Делается ряд неподвижных снимков с разных фаз одного и того же движения. Получается ряд того, что называется „кадрики“.

Монтажное сцепление их друг с другом при пропускании с известной скоростью через проекционный аппарат сводит их в единый процесс, который прочитывается восприятием как движение.

Можно было бы это назвать стадией микромонтажа, ибо закономерность в этом явлении та же, и сочетание монтажных кусков в порядке ощущения движения высшей интенсивности (монтаж в видах на усиление „темпа“) или высшего порядка (достижения внутренней динамики средствами умелого мизанкадра) есть повторение того же явления на более высокой ступени развития. ‹…›

Ощущение фазности и распадения движения на фазы могло расти из большого количества наблюдений схожего типа.
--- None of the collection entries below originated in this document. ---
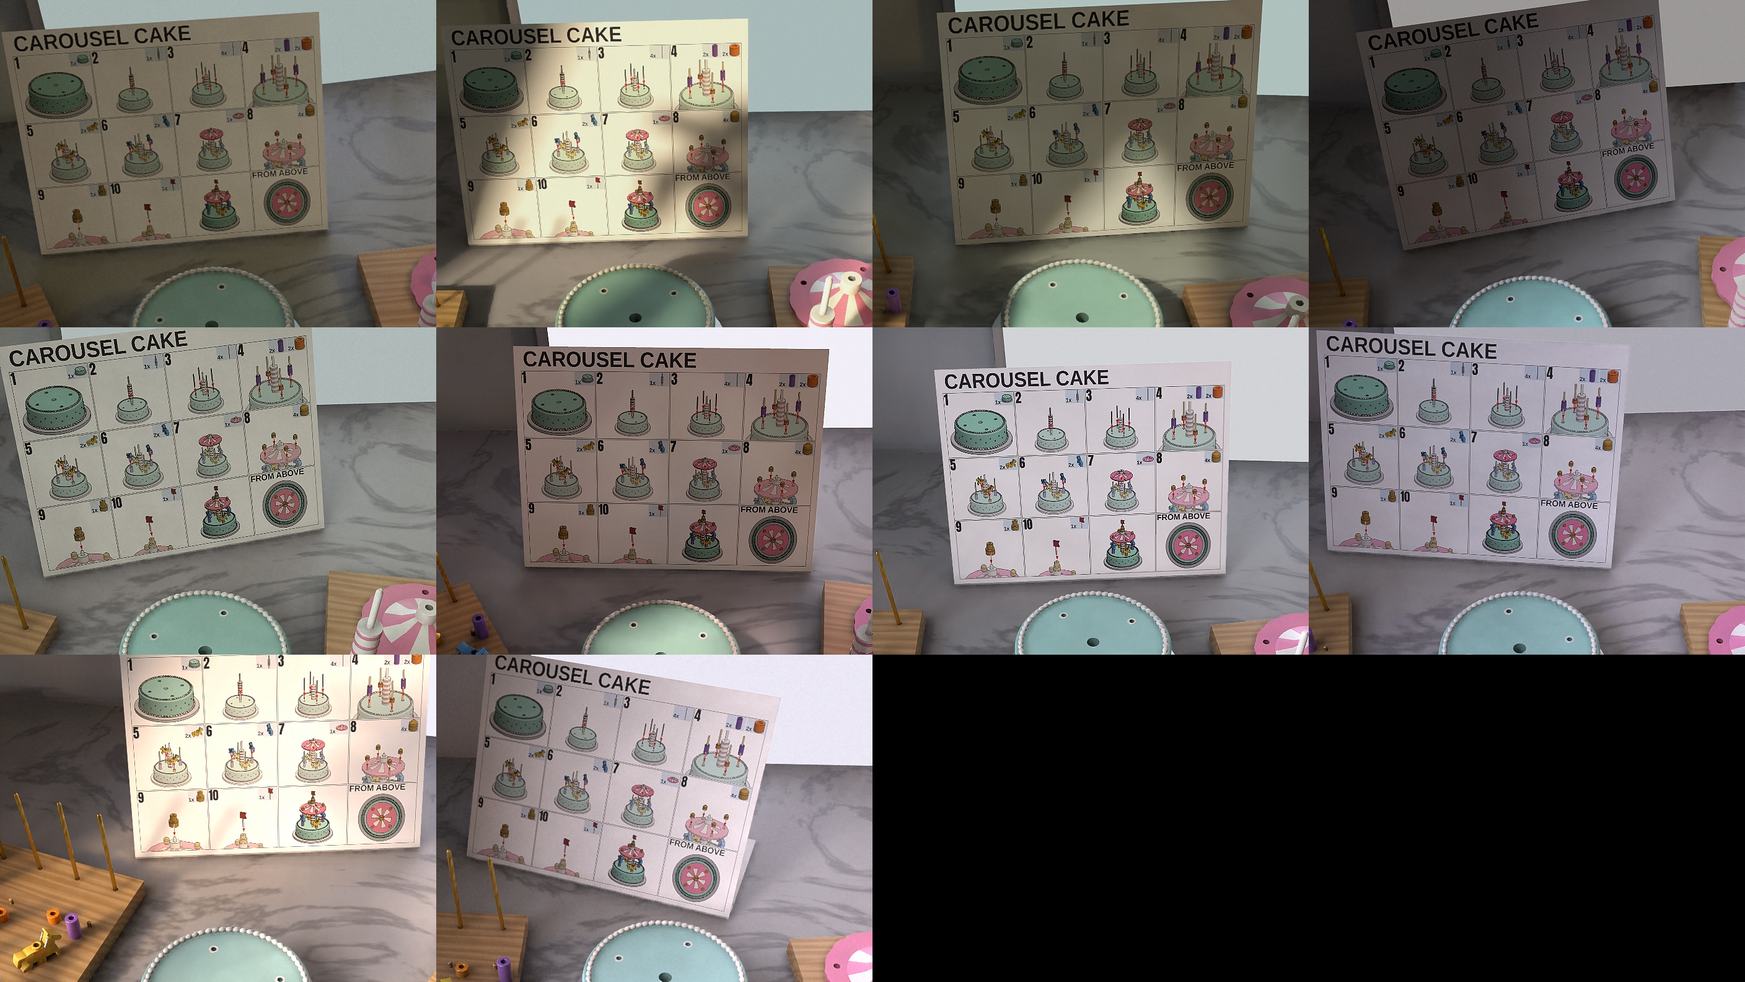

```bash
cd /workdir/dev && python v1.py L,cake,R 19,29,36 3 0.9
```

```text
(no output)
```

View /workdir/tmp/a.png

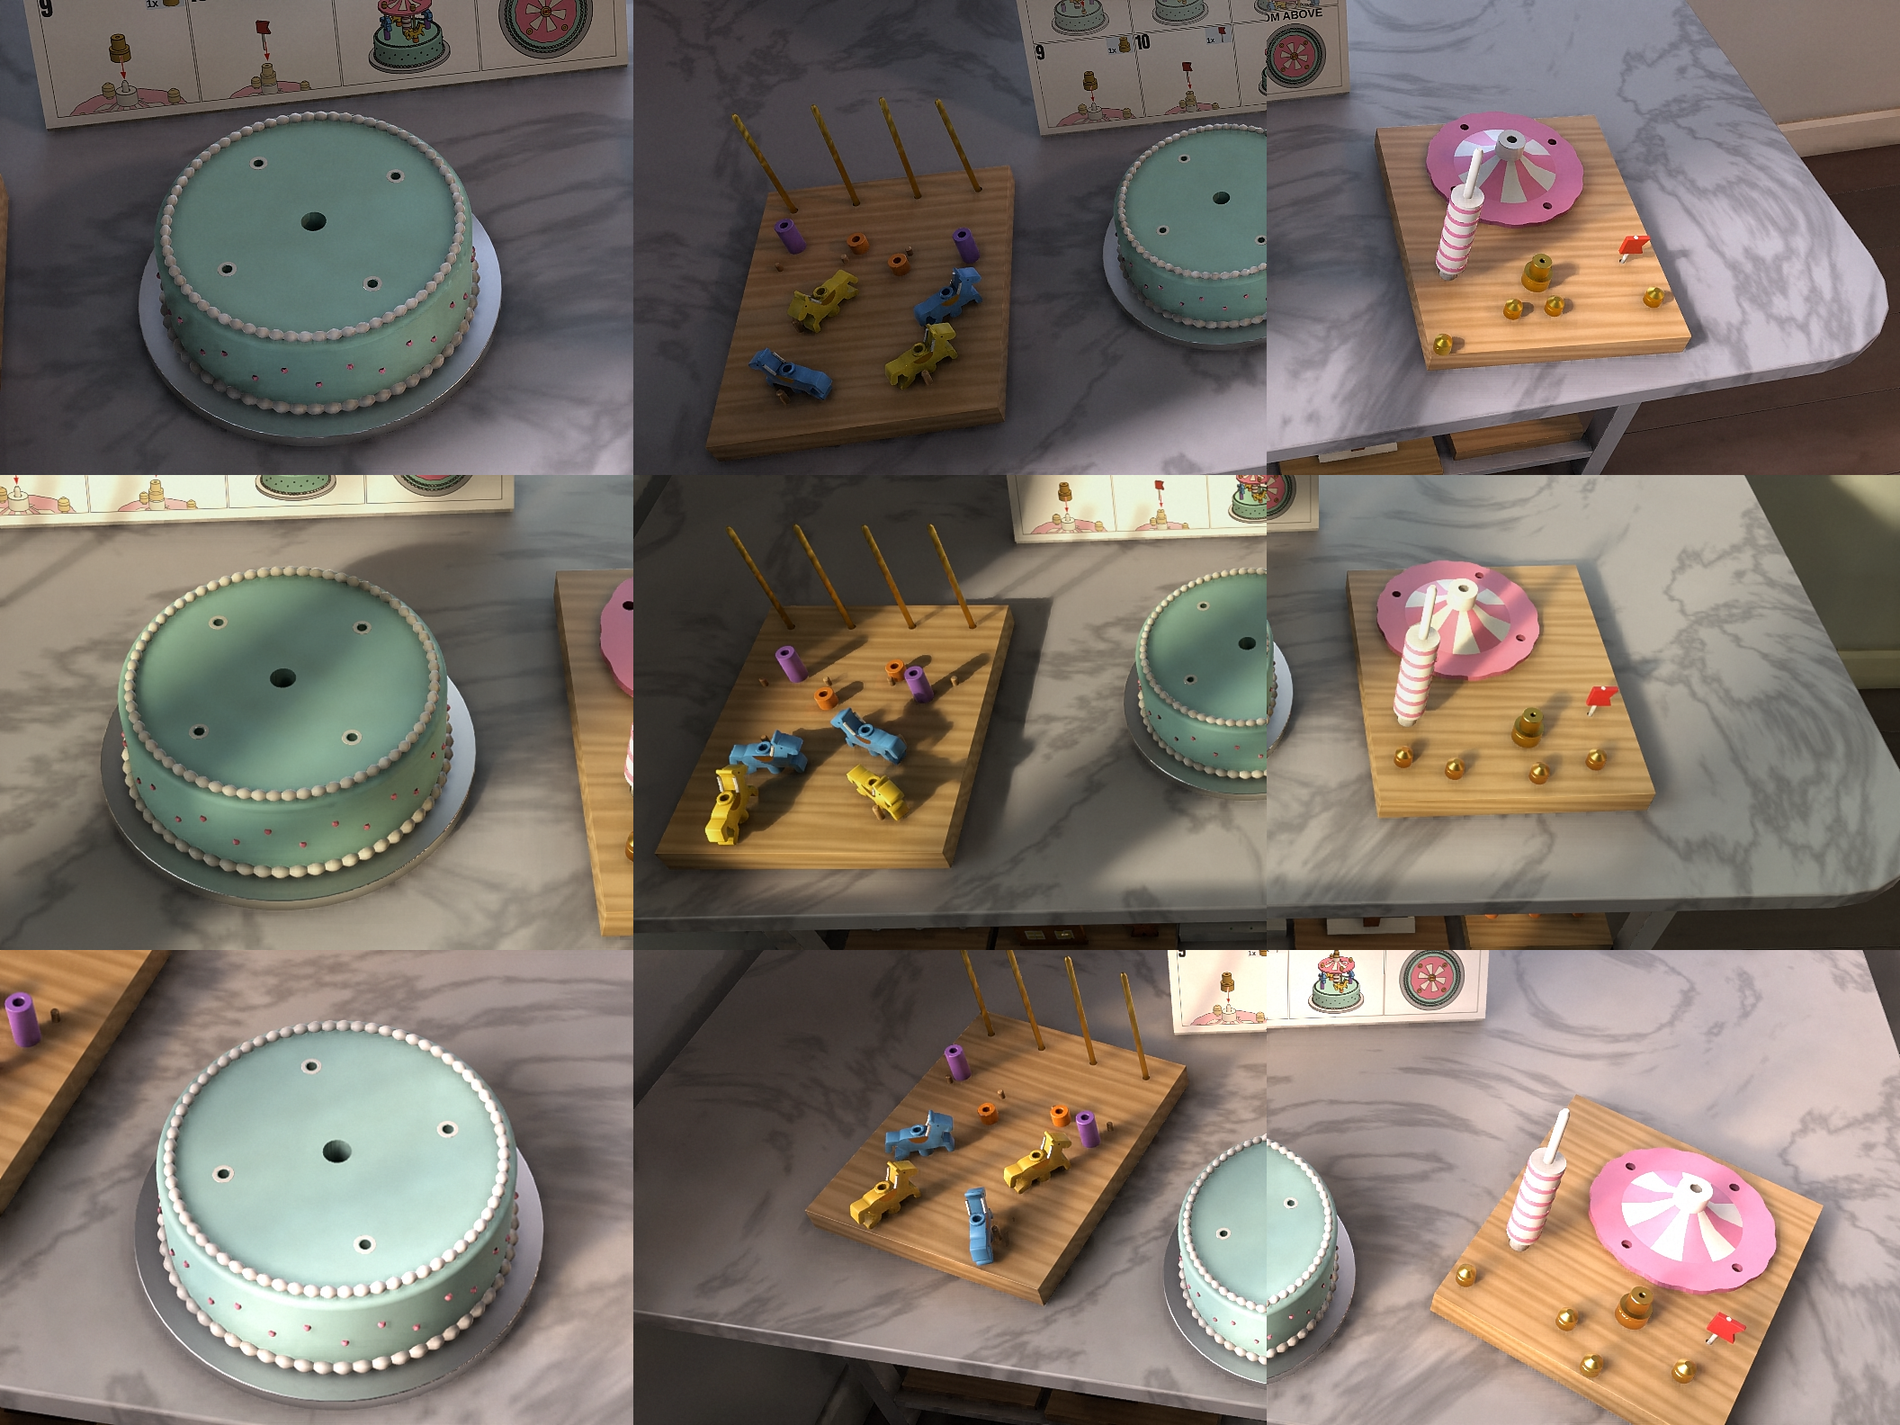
На первых порах передача движения шла таким резким, „топорным“ путем, с разрывом единства формы, с нарушением бытовой реальности изображения, но самый прием изображения последовательности фаз для передачи ощущения движения плотно гнездился в тех образцах живописи, которые нас особенно поражают своей подвижностью и в то же время не рвут ткани единства изображаемого предмета, человека, явления. Таковы в равной мере, например, литографии Домье и плафоны Тинторетто. „Трюк“ необычайной подвижности изображаемых ими фигур – чисто кинематографичен. Но, в отличие от средневековья, они последовательные по времени фазы движения придают не одному члену, несколько раз изображаемому, а делают разверстку этих фаз по разным последовательным сочленениям. Так, ступня еще в положении А, колено уже в стадии А + а, торс в стадии А + 2а, шея А + За, поднятая рука А + 4а, голова А + 5а и т. д. По закону „раге pro toto“ к положению ноги достраиваешь мысленно все положение, в котором в этот момент должна быть вся фигура. То же по колену. То же по шее. То же по голове. И, по существу, так нарисованная фигура прочитывается как шесть последовательных „кадриков“ этой же фигуры в разных последовательных фазах движения. Последовательность наложения их друг на друга заставляет их прочитываться „движением“ совершенно так же, как это имеет место на кино.